学校法人学習院は、学生向けのクライアントPCにシンクライアント端末約1700台を導入し、4月1日から運用を開始している。シンクライアントを提供したNTTデータが4月14日に発表した。
NTTデータが提供するシンクライアント「CoreBoot」を採用した。OSやアプリケーションをLANに接続したiSCSIストレージに集約し、必要に応じてネットワーク経由で起動する「ネットブート型」と呼ぶシンクライアント。端末がCoreBootサーバにアクセスするのは起動時のみで、起動後はiSCSIストレージにアクセスして動作する。複数人が同時に利用した場合でも端末の処理能力が落ちにくいのが特徴だ。

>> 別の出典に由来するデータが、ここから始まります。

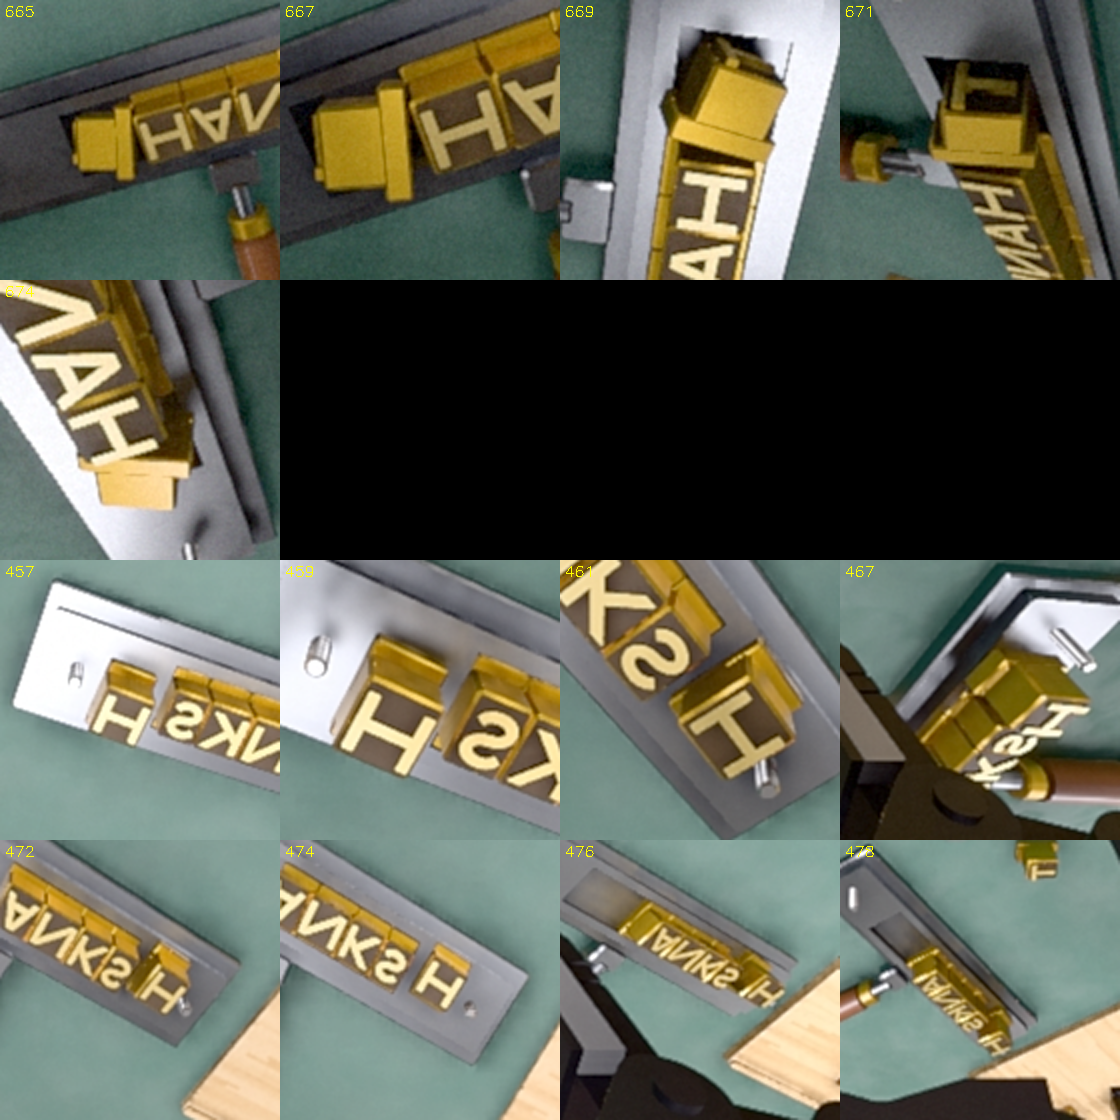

1台のクライアント端末でプログラムの更新やセキュリティパッチの適用を実施すれば、すべてのクライアント端末に反映される機能も備える。一部の端末でOSやセキュリティソフトの更新を忘れるといったことが無くなり、運用管理の負担を減らせる。
シンクライアントシステムの動作環境は、CoreBootサーバが2台(冗長化構成のサーバは除く)、iSCSIストレージが8台、クライアント端末が約1700台。システムの構築はネットワンシステムズが担当した。
学習院では、事務職員用とは別に、1990年代前半から学内にPCとインターネット環境を用意し、学生向けに提供していた。インターネットに接続するPCにはセキュリティパッチを適用するなど、メンテナンスが必要だった。また、管理者がネットワーク経由でソフトウェアを配信してアップデートを実施していたが、一部で発生する配信ミスとその修復作業に時間を費やしていた。メンテナンスの省力化とネットワークの強化、情報漏えいの防止を見込んだ学内インフラの再構築を検討し、CoreBootを採用した。
NTTデータによると、ネットブート型のシンクライアントの導入事例としては国内最大規模になるという。